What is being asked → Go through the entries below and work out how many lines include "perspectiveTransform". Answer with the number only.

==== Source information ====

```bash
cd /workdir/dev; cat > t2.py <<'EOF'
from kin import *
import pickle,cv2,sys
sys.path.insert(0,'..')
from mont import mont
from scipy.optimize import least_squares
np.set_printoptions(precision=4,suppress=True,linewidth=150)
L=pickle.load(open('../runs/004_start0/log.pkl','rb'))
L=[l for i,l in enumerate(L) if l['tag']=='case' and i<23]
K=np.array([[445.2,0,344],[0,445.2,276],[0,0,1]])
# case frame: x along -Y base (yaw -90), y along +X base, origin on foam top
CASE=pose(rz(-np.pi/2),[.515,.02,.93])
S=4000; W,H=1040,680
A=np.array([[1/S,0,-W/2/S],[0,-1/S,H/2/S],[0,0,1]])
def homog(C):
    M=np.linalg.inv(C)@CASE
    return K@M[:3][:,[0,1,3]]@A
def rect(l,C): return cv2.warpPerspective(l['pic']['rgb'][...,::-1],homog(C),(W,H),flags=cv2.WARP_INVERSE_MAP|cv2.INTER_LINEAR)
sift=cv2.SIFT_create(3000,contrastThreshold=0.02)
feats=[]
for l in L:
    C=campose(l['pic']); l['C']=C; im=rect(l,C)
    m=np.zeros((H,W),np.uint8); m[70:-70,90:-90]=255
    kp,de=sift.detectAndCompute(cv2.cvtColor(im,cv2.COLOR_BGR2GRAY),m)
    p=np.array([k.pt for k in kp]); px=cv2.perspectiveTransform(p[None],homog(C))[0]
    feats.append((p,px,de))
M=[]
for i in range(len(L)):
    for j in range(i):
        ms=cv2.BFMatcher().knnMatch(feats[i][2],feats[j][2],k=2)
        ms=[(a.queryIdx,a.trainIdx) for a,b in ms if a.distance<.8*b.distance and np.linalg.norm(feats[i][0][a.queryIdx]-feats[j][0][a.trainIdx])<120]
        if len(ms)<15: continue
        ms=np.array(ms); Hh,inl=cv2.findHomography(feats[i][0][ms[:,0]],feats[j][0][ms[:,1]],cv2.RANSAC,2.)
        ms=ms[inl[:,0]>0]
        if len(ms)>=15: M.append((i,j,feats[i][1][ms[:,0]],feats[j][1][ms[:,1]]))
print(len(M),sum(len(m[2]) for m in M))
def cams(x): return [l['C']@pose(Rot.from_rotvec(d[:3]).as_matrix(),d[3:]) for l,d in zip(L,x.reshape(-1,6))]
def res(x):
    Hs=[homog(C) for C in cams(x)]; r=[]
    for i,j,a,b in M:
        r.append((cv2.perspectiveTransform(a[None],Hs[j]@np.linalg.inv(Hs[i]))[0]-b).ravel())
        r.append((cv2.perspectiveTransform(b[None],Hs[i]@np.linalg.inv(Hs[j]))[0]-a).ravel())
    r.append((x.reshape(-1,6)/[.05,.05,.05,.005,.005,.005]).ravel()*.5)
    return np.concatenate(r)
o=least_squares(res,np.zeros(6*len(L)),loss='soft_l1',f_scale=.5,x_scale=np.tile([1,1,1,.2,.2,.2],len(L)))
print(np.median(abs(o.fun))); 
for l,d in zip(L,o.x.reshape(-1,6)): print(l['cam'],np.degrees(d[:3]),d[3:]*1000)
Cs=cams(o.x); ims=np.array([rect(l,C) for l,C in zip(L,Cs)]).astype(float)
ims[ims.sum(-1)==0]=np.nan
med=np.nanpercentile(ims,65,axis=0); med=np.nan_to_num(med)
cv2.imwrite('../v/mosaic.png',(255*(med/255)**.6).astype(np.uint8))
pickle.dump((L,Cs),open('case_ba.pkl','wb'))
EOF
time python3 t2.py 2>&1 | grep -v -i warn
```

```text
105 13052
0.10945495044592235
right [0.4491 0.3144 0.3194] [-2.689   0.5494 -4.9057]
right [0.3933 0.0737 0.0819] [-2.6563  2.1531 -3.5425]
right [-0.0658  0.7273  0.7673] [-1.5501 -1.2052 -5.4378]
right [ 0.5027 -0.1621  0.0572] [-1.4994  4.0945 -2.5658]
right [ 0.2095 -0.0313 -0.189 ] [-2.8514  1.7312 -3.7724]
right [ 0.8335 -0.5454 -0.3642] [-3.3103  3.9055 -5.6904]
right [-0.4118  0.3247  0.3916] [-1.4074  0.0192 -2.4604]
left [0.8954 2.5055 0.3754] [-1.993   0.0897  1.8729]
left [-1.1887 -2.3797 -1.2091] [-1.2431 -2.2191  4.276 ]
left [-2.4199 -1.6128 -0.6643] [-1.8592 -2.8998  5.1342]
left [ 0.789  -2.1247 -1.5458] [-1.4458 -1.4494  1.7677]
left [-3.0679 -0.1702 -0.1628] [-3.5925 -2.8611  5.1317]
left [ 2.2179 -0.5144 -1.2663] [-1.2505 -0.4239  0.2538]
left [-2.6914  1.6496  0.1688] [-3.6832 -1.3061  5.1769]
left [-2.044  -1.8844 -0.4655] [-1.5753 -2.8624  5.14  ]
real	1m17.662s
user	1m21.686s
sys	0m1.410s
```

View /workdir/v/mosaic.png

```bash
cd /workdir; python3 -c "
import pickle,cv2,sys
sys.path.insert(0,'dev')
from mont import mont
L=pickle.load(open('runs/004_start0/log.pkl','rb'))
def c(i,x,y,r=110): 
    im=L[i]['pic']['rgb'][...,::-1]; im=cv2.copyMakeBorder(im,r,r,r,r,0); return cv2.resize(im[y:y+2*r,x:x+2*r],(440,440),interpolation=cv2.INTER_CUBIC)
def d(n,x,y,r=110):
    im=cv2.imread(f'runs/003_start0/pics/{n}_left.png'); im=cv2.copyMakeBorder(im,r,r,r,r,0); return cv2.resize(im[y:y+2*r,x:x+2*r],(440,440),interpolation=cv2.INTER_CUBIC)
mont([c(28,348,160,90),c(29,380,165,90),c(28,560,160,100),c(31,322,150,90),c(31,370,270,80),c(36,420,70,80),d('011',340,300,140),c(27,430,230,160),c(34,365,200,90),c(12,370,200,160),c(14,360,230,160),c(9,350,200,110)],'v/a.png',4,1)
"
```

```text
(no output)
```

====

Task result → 3